Updated

From her window, Kizzie Edwards often would see the Ramirez children playing on their back porch, some of them tapping out tunes on a miniature xylophone.

"I used to wave to one of the little girls every morning," Edwards said. "I can't believe I can't do that anymore."

A fire swept through the Ramirez family's third-floor apartment on the city's North Side early Sunday, killing six children — five from the same family — and injuring three others and the family's mother.

The fire, Chicago's deadliest in years, may have been caused by a candle used for light in an apartment without electricity, officials said.

"This is the largest multiple fire fatality we've had from a single fire in quite a few years. I mean it's children. It's difficult for everyone involved," said a visibly shaken Fire Commissioner Raymond Orozco.

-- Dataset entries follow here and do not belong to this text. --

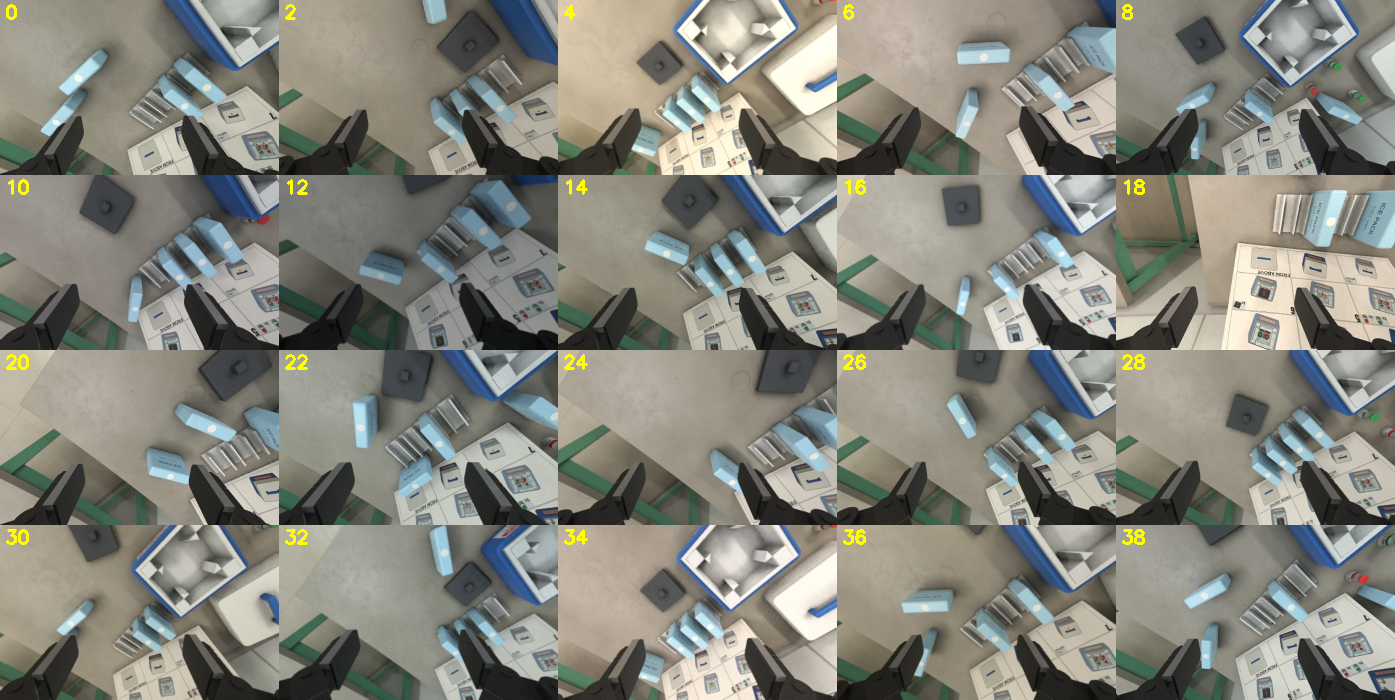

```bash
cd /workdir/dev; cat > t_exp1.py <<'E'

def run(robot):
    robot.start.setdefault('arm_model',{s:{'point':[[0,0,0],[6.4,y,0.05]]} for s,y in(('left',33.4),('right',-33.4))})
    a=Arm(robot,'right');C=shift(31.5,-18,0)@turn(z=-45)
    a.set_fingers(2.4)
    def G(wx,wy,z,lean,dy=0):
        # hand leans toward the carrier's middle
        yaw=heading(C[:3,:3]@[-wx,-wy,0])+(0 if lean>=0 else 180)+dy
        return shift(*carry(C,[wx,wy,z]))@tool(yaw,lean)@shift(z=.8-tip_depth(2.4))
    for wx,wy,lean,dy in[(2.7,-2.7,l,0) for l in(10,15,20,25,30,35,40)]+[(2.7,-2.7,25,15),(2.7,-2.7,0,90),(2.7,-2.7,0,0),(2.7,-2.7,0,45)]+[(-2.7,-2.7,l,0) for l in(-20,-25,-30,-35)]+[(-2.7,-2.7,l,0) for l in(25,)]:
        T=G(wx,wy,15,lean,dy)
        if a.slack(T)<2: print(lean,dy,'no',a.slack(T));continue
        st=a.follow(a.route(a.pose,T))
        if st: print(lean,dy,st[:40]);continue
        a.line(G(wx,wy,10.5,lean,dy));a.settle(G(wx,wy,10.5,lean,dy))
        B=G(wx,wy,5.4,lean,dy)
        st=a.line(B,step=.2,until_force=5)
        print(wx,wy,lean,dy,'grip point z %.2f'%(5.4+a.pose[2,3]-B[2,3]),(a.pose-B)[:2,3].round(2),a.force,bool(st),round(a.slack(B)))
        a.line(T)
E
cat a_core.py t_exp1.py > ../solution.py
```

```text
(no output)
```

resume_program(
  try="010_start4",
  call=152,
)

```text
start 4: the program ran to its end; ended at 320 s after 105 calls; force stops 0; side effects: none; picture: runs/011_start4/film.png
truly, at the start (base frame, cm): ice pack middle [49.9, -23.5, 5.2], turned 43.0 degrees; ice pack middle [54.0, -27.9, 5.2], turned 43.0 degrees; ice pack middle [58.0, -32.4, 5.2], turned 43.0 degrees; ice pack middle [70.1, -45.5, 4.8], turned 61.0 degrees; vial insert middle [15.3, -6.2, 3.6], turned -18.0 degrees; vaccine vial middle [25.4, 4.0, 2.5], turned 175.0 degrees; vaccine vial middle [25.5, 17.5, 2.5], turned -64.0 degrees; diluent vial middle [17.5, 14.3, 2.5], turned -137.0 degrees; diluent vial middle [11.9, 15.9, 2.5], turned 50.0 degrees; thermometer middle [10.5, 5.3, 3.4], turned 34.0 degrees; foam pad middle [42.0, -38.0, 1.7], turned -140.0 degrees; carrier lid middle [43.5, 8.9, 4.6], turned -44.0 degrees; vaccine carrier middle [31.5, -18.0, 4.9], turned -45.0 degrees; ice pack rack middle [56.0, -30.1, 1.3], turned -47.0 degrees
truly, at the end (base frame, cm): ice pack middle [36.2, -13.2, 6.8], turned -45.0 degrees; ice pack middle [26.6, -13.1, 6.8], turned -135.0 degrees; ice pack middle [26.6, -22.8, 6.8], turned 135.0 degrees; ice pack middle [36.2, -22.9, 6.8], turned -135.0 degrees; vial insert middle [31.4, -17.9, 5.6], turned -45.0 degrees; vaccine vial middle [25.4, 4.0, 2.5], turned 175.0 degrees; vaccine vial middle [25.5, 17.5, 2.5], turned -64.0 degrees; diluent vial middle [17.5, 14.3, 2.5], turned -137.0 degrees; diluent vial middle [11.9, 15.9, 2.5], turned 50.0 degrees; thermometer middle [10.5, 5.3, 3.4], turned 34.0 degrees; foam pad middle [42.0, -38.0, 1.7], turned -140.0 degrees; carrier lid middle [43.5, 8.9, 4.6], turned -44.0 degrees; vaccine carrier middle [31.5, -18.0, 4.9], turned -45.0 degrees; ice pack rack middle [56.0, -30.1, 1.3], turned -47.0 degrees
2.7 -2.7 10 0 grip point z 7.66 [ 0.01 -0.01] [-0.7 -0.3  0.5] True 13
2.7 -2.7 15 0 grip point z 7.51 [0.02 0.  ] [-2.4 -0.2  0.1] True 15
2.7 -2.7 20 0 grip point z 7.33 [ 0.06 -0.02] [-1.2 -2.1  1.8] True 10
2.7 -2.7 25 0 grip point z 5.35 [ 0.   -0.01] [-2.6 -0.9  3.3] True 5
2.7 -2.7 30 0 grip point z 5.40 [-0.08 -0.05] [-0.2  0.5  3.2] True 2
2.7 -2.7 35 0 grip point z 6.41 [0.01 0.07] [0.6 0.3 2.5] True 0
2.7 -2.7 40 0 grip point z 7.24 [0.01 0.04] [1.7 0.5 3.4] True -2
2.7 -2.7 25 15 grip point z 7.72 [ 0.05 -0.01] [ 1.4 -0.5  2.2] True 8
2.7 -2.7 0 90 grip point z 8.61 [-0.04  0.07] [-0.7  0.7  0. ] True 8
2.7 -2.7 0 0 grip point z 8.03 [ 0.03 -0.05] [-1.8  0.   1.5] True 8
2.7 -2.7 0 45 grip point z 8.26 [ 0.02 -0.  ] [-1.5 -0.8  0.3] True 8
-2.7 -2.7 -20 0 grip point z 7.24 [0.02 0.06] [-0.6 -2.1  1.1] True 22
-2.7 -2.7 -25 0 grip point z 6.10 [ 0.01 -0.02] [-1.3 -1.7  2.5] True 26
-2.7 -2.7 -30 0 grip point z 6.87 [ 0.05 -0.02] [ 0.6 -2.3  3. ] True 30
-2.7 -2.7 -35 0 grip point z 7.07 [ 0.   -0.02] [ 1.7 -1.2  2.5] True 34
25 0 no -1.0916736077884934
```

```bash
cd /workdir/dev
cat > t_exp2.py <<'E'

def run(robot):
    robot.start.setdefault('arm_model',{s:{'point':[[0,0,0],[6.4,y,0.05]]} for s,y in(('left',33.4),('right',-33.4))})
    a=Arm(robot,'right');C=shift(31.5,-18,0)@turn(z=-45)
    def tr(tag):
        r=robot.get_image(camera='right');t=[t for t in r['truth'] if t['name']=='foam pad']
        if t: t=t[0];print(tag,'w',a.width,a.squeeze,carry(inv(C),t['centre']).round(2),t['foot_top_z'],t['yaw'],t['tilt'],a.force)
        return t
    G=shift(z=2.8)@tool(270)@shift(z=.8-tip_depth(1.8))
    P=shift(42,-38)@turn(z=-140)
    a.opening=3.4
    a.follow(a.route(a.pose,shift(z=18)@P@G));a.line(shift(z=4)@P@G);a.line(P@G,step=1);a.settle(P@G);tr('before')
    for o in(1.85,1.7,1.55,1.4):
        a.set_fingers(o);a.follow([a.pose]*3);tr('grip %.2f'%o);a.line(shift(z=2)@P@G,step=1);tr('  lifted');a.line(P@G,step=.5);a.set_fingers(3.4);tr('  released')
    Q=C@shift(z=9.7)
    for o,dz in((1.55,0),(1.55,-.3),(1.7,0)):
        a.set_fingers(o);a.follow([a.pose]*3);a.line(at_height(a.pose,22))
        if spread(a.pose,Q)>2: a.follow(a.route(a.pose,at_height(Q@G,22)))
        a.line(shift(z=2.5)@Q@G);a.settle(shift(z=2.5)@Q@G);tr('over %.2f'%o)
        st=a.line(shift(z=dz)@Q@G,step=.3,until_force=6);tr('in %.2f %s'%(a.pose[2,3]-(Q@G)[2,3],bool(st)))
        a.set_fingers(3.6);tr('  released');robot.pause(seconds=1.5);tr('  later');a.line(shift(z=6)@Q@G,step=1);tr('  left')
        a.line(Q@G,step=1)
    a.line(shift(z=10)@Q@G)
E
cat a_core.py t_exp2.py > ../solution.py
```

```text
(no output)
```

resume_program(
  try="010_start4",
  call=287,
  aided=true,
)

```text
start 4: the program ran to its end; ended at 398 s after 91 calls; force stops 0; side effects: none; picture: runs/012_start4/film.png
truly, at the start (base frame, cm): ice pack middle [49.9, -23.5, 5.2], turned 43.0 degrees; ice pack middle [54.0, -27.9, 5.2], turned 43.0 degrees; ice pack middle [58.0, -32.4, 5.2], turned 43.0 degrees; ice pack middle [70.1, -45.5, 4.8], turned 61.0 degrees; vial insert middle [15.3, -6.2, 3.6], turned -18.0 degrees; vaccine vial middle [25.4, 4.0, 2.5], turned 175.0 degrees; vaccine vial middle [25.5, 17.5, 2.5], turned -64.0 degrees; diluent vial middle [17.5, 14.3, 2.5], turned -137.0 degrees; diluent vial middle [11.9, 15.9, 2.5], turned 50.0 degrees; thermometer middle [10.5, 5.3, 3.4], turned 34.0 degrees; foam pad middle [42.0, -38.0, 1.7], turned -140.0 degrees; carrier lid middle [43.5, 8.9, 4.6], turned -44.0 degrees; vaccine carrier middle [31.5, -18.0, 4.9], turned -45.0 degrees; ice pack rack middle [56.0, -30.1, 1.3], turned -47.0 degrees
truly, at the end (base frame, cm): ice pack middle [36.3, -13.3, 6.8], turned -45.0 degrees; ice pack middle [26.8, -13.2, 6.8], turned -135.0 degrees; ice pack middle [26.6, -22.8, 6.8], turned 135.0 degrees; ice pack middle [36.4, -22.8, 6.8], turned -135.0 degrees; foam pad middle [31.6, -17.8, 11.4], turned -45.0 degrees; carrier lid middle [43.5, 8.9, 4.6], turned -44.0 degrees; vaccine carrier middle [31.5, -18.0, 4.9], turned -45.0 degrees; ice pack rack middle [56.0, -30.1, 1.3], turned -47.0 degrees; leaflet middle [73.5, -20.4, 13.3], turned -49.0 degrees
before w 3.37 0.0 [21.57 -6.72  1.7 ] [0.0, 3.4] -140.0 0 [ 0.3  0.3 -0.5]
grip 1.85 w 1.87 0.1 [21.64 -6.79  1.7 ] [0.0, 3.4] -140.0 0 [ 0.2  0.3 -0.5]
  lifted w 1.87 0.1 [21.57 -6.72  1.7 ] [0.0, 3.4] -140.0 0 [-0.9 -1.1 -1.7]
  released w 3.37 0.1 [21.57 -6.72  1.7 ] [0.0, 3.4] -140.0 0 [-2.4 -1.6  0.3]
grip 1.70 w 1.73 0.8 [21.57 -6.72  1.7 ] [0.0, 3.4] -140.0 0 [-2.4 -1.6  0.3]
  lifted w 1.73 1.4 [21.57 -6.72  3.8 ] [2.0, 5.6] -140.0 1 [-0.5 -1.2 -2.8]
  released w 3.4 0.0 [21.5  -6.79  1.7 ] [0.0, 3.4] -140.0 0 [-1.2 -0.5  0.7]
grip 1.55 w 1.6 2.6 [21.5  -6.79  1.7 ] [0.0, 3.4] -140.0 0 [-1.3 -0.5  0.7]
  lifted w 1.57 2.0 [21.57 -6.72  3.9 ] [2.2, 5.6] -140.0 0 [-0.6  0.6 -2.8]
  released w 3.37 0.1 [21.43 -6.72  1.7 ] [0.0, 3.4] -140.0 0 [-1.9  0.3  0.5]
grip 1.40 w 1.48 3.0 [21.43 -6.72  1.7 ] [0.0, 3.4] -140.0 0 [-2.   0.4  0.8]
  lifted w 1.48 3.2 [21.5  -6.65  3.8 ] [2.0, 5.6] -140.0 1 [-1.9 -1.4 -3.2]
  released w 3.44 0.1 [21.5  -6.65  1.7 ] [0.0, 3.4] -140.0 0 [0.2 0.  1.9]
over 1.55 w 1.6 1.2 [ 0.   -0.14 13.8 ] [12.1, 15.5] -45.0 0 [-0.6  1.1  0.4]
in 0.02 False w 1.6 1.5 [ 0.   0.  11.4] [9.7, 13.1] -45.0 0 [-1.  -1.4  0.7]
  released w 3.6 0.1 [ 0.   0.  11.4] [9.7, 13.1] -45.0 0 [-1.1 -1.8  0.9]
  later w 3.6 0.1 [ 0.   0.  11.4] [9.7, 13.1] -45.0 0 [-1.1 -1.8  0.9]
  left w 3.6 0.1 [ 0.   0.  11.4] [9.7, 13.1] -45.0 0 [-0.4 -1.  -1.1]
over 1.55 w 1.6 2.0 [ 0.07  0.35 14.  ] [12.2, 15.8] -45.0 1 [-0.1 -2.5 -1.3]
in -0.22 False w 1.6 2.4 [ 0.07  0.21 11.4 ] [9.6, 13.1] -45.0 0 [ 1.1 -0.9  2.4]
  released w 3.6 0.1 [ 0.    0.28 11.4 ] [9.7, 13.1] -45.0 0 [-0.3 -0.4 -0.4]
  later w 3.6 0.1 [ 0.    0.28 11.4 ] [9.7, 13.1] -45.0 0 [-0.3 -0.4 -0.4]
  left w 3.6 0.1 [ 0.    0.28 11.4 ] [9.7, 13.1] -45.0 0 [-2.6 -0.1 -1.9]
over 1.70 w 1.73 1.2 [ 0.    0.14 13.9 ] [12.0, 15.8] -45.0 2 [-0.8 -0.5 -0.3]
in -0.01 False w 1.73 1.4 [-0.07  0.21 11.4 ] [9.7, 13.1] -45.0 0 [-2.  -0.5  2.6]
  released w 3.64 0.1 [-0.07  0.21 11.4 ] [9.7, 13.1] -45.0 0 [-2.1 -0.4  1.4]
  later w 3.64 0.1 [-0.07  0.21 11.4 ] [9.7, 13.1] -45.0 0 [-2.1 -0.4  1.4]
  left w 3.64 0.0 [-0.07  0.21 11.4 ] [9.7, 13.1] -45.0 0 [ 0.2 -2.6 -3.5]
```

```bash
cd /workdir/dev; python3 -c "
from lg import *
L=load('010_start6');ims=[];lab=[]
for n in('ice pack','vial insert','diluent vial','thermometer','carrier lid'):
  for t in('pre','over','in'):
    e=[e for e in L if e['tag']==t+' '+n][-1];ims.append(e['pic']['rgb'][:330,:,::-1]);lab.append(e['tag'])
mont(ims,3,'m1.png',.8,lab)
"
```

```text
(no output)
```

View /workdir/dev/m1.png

The three-bedroom apartment in the Rogers Park neighborhood had no smoke detectors, he said. The apartment hadn't had electricity since May, said John Dewey, a spokesman for utility Commonwealth Edison. He wouldn't say why it was turned off, citing confidentiality rules.

The fire broke out just after midnight, authorities said.

"The mother came running out with one child in her arms, screaming to the neighbors that there were other children inside," said Cmdr. Will Knight. "They asked her how many and she said `eight."'

Neighbor Derrell Dixon said two children appeared at a window and he and several other people held up a blanket, trying unsuccessfully to get them to jump to safety.

"The kids were screaming and screaming 'Help! Help! We're burning, we're burning!"' said Dixon, 22. He said he saw firefighters rescue one of the children with a ladder.

Another neighbor, Al Tillman, raced up the stairs, crawled inside the smoke-filled home and pulled a small, crying boy to safety. Afterward, thoughts of the boy's dead siblings haunted him.

"I'm shaken up because the other children didn't make it," the 32-year-old Tillman said. "I only heard one child. I wish I could have saved the others."

Firefighters found most of the children huddled in the apartment's front room, not far from the spot where the fire probably started, said fire department spokesman Larry Langford.

The dead were identified by the Cook County Medical Examiner's office as Vanessa Ramirez, 14; Eric Ramirez, 12; Suzette Ramirez, 10; Idaly Ramirez, 6; and Kevin Ramirez, 3. The sixth, Escarlet Ramos, 3, was being baby-sat by the Ramirez family, friends said.

Rosario Fordley, a nursing supervisor at Thorek Memorial Hospital, said the 40-year-old mother and a 3-month-old girl were discharged after being treated for smoke inhalation. Two other children were at other hospitals and their conditions were not immediately released.

A friend of one of the Ramirez children said their mother originally was from Mexico but the family had been in the United States for at least 16 years.

Throughout the day, neighbors and friends of the victims left bouquets of flowers, as well as teddy bears and dolls, under the charred-black window of the gutted apartment. Dozens of area residents gathered on sidewalks outside the building, some of them crying and hugging each other; others just pointed at the scene, shaking their heads.

One of the most recent deadly fires involving children was one on March 29 that killed four children and seriously injured two adults on the city's southwest side. A preliminary investigation suggested the fire was caused by an electrical malfunction. The home had no working smoke detectors.

On Sunday, about a dozen firefighters handed out free smoke detectors in a two-block area around the apartment building.

"The community is in shock," Jasmin Lamb, 16, said tearily as she placed pink and white carnations on the sidewalk near the apartment. "They were a nice, warm family."